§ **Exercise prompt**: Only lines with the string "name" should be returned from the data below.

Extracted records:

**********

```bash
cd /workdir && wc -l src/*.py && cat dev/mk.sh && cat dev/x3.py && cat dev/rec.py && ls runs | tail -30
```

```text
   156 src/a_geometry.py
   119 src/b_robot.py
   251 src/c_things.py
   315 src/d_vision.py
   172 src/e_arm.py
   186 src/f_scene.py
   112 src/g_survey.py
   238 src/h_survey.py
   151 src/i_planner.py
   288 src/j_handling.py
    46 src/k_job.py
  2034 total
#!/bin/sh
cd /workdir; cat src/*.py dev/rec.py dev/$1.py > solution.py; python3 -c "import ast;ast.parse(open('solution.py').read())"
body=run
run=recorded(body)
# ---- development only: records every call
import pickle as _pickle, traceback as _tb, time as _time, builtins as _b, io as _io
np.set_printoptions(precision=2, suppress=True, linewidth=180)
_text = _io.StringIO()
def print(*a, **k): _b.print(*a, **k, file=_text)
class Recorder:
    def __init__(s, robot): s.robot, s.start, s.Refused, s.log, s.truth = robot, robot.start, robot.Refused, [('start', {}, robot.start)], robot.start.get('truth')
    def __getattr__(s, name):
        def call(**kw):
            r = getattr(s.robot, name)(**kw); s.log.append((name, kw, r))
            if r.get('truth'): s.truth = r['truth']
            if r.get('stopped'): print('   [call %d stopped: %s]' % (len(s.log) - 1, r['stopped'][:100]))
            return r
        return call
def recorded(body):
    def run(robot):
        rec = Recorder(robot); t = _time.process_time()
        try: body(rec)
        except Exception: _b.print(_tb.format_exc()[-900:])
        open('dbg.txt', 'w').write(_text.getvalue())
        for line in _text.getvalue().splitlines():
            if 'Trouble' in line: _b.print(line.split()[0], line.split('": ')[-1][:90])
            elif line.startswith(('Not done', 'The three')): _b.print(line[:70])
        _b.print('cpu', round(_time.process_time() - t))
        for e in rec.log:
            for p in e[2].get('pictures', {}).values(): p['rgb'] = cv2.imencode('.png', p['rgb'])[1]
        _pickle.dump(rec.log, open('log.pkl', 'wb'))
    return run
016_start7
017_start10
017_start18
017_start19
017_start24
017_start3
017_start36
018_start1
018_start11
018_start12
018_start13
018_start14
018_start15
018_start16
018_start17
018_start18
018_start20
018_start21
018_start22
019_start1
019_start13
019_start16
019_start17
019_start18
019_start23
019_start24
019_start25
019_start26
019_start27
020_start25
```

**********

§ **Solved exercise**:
    def __getattr__(s, name):
            r = getattr(s.robot, name)(**kw); s.log.append((name, kw, r))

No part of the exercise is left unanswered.